Ms. Stanley brought a discrimination claim under the ADA and other federal and state laws. Stanley, 83 F.4th at 1336. She argued that the City could not offer fewer benefits to people who retired because of a disability compared to those who retired for other reasons. Id. However, because the discriminatory act—the early end of the subsidy—happened after Ms. Stanley was no longer employed and, thus, not technically a “qualified individual,” the lower court found that Ms. Stanley had not stated a plausible discrimination claim under the ADA and dismissed the case. Id. at 1337.

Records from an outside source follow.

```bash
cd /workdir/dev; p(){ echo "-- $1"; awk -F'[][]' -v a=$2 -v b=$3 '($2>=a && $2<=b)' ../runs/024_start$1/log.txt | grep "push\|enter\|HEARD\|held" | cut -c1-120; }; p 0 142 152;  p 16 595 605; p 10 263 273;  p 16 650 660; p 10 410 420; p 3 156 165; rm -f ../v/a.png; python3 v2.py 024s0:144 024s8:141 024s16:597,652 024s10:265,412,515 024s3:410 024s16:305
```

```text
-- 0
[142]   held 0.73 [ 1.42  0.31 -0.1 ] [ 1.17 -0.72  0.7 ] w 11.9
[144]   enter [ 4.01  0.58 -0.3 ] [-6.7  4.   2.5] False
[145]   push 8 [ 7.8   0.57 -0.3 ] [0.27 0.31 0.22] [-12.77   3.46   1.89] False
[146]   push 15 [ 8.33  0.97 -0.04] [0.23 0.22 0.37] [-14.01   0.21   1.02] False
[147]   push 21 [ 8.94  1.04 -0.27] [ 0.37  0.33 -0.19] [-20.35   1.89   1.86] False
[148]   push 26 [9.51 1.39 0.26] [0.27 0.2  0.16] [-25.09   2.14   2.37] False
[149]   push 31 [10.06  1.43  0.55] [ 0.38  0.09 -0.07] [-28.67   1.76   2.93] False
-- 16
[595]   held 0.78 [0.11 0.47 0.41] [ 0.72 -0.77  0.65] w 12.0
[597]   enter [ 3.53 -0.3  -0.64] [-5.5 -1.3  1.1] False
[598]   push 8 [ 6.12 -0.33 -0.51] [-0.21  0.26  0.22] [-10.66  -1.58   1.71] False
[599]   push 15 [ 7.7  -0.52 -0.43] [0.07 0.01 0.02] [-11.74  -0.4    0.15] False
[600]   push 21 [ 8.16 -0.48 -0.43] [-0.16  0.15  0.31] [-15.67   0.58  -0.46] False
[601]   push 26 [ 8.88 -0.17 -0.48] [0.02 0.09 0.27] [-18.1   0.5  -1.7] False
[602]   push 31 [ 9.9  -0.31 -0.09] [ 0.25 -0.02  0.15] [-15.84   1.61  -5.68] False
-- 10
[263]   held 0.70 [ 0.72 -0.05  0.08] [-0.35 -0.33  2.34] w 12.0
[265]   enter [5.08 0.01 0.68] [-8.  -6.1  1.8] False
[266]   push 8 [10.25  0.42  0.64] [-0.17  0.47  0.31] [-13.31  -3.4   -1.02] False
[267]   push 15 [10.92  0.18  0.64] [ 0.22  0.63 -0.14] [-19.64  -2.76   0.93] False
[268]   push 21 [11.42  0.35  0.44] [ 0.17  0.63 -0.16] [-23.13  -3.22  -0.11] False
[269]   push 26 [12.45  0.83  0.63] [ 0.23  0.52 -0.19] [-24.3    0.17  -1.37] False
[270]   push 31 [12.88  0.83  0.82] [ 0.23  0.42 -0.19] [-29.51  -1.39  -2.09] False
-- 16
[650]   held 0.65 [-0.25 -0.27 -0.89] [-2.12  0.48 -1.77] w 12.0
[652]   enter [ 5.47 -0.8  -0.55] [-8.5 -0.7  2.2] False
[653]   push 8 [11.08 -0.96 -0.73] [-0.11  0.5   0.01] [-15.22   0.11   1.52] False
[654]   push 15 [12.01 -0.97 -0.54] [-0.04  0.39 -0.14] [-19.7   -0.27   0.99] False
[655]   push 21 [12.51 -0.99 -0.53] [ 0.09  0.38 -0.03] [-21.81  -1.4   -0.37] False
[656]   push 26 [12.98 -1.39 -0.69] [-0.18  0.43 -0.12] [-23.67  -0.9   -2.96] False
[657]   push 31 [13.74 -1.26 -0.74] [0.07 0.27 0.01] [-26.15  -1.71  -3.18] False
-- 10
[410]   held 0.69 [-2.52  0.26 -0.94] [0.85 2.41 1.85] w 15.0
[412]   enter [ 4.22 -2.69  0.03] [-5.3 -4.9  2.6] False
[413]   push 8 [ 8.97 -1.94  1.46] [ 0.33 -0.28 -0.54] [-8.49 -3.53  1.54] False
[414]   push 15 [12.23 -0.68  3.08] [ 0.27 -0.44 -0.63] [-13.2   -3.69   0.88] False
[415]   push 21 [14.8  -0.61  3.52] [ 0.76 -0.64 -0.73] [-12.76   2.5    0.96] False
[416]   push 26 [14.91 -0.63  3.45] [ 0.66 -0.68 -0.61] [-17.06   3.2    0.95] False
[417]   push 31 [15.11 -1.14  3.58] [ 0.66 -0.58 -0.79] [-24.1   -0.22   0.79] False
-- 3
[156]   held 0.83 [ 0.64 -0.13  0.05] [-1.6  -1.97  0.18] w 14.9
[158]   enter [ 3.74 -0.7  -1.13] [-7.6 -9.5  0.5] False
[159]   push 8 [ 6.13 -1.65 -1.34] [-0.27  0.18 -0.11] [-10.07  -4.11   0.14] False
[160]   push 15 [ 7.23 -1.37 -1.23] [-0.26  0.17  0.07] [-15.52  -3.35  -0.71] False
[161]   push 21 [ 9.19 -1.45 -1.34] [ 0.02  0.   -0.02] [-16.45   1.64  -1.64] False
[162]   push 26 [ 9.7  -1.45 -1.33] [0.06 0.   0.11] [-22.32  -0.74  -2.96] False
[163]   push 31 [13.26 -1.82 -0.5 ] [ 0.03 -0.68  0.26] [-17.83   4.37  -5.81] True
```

Ms. Stanley appealed the decision. Affirming the lower court, the U.S. Court of Appeals for the Eleventh Circuit reasoned that the ADA’s definition of “qualified individual” means only current employees or applicants may bring claims. Id. at 1349, 1342-43. It thus held that the ADA claim failed. Id. at 1344.
The Eleventh Circuit joined three other federal circuits with this ruling: the Sixth, Seventh, and Ninth Circuits have also stopped former employees from suing for discrimination in post-employment benefits under the ADA. Id. at 1341. Two circuits, the Second and Third, have disagreed and allow former employees to bring discrimination suits under the ADA. Id.
Now, the Supreme Court will resolve the circuit split and decide whether former employees can bring discrimination claims under the ADA.
WHAT’S AT STAKE
Today, nearly 19 million seniors—a third of adults age 65 and older—have a disability. Many of these older adults, like Ms. Stanley, rely on retirement benefits to access necessary healthcare. In addition, more and more workers are taking disability retirement. The Social Security Administration predicts that more than one in four current 20-year-olds will become disabled before reaching retirement.
If the Supreme Court holds that former employees cannot bring discrimination claims for post-employment fringe benefits under the ADA, older adults who may become disabled in the future—and who do not realize that their employers have discriminatory benefits policies—will not have the opportunity to sue to protect their benefits.